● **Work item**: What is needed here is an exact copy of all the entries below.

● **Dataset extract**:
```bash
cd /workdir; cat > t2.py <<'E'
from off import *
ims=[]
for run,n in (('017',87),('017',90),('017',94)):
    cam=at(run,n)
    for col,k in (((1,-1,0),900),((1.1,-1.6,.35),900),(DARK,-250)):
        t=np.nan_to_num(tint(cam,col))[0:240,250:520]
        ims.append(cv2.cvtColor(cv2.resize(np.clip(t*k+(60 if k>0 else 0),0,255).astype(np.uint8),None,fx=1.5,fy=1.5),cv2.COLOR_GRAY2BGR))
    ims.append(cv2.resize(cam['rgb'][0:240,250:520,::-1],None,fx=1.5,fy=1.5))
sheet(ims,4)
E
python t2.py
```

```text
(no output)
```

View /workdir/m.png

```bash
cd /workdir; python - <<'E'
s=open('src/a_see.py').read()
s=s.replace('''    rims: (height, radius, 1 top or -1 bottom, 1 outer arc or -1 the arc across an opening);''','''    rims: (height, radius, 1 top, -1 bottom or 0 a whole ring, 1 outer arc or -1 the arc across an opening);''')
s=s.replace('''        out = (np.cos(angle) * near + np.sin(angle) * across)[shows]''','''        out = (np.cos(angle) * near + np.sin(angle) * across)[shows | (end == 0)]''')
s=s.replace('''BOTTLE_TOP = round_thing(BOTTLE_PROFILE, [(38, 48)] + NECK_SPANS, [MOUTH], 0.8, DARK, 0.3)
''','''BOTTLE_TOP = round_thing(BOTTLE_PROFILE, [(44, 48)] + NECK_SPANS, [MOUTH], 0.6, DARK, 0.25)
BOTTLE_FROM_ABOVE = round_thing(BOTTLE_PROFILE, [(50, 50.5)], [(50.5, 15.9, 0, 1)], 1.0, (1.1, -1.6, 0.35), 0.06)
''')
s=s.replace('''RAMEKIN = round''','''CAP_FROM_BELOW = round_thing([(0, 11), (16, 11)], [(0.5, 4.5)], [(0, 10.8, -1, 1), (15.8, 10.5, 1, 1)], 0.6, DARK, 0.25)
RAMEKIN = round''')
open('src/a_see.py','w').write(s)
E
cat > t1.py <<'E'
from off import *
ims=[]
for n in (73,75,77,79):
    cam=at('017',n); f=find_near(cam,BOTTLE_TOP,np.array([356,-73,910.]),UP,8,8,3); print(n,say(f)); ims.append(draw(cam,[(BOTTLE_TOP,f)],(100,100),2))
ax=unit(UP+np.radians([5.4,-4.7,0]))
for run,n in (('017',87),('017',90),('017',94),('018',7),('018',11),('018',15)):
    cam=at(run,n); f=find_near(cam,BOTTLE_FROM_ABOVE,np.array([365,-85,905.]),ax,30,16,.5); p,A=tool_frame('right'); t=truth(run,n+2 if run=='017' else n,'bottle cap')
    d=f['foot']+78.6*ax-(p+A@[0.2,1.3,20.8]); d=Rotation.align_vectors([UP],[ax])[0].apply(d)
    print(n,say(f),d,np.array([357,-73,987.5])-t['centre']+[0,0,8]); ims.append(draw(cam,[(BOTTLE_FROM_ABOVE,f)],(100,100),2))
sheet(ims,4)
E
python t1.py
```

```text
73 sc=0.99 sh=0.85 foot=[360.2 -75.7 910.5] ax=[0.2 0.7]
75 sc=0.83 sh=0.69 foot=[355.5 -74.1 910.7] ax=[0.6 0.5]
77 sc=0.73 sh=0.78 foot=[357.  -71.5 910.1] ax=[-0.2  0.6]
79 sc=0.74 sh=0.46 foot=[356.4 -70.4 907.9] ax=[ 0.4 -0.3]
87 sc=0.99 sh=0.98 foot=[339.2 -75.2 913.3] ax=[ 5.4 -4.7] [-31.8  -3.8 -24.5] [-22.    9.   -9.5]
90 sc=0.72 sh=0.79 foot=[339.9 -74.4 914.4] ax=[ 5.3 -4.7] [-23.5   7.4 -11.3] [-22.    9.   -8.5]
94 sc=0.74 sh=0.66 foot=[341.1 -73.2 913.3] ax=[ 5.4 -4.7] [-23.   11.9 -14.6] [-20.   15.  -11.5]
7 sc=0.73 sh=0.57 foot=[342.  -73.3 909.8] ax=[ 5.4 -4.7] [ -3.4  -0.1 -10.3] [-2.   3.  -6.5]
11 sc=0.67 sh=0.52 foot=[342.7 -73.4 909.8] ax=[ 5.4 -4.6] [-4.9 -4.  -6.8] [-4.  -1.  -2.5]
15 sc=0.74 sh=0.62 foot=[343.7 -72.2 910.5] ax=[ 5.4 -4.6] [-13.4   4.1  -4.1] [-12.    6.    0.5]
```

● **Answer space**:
```bash
cd /workdir; cat > t2.py <<'E'
from off import *
ims=[]
for run,n in (('017',87),('017',90),('017',94)):
    cam=at(run,n)
    for col,k in (((1,-1,0),900),((1.1,-1.6,.35),900),(DARK,-250)):
        t=np.nan_to_num(tint(cam,col))[0:240,250:520]
        ims.append(cv2.cvtColor(cv2.resize(np.clip(t*k+(60 if k>0 else 0),0,255).astype(np.uint8),None,fx=1.5,fy=1.5),cv2.COLOR_GRAY2BGR))
    ims.append(cv2.resize(cam['rgb'][0:240,250:520,::-1],None,fx=1.5,fy=1.5))
sheet(ims,4)
E
python t2.py
```

```text
(no output)
```

View /workdir/m.png

```bash
cd /workdir; python - <<'E'
s=open('src/a_see.py').read()
s=s.replace('''    rims: (height, radius, 1 top or -1 bottom, 1 outer arc or -1 the arc across an opening);''','''    rims: (height, radius, 1 top, -1 bottom or 0 a whole ring, 1 outer arc or -1 the arc across an opening);''')
s=s.replace('''        out = (np.cos(angle) * near + np.sin(angle) * across)[shows]''','''        out = (np.cos(angle) * near + np.sin(angle) * across)[shows | (end == 0)]''')
s=s.replace('''BOTTLE_TOP = round_thing(BOTTLE_PROFILE, [(38, 48)] + NECK_SPANS, [MOUTH], 0.8, DARK, 0.3)
''','''BOTTLE_TOP = round_thing(BOTTLE_PROFILE, [(44, 48)] + NECK_SPANS, [MOUTH], 0.6, DARK, 0.25)
BOTTLE_FROM_ABOVE = round_thing(BOTTLE_PROFILE, [(50, 50.5)], [(50.5, 15.9, 0, 1)], 1.0, (1.1, -1.6, 0.35), 0.06)
''')
s=s.replace('''RAMEKIN = round''','''CAP_FROM_BELOW = round_thing([(0, 11), (16, 11)], [(0.5, 4.5)], [(0, 10.8, -1, 1), (15.8, 10.5, 1, 1)], 0.6, DARK, 0.25)
RAMEKIN = round''')
open('src/a_see.py','w').write(s)
E
cat > t1.py <<'E'
from off import *
ims=[]
for n in (73,75,77,79):
    cam=at('017',n); f=find_near(cam,BOTTLE_TOP,np.array([356,-73,910.]),UP,8,8,3); print(n,say(f)); ims.append(draw(cam,[(BOTTLE_TOP,f)],(100,100),2))
ax=unit(UP+np.radians([5.4,-4.7,0]))
for run,n in (('017',87),('017',90),('017',94),('018',7),('018',11),('018',15)):
    cam=at(run,n); f=find_near(cam,BOTTLE_FROM_ABOVE,np.array([365,-85,905.]),ax,30,16,.5); p,A=tool_frame('right'); t=truth(run,n+2 if run=='017' else n,'bottle cap')
    d=f['foot']+78.6*ax-(p+A@[0.2,1.3,20.8]); d=Rotation.align_vectors([UP],[ax])[0].apply(d)
    print(n,say(f),d,np.array([357,-73,987.5])-t['centre']+[0,0,8]); ims.append(draw(cam,[(BOTTLE_FROM_ABOVE,f)],(100,100),2))
sheet(ims,4)
E
python t1.py
```

```text
73 sc=0.99 sh=0.85 foot=[360.2 -75.7 910.5] ax=[0.2 0.7]
75 sc=0.83 sh=0.69 foot=[355.5 -74.1 910.7] ax=[0.6 0.5]
77 sc=0.73 sh=0.78 foot=[357.  -71.5 910.1] ax=[-0.2  0.6]
79 sc=0.74 sh=0.46 foot=[356.4 -70.4 907.9] ax=[ 0.4 -0.3]
87 sc=0.99 sh=0.98 foot=[339.2 -75.2 913.3] ax=[ 5.4 -4.7] [-31.8  -3.8 -24.5] [-22.    9.   -9.5]
90 sc=0.72 sh=0.79 foot=[339.9 -74.4 914.4] ax=[ 5.3 -4.7] [-23.5   7.4 -11.3] [-22.    9.   -8.5]
94 sc=0.74 sh=0.66 foot=[341.1 -73.2 913.3] ax=[ 5.4 -4.7] [-23.   11.9 -14.6] [-20.   15.  -11.5]
7 sc=0.73 sh=0.57 foot=[342.  -73.3 909.8] ax=[ 5.4 -4.7] [ -3.4  -0.1 -10.3] [-2.   3.  -6.5]
11 sc=0.67 sh=0.52 foot=[342.7 -73.4 909.8] ax=[ 5.4 -4.6] [-4.9 -4.  -6.8] [-4.  -1.  -2.5]
15 sc=0.74 sh=0.62 foot=[343.7 -72.2 910.5] ax=[ 5.4 -4.6] [-13.4   4.1  -4.1] [-12.    6.    0.5]
```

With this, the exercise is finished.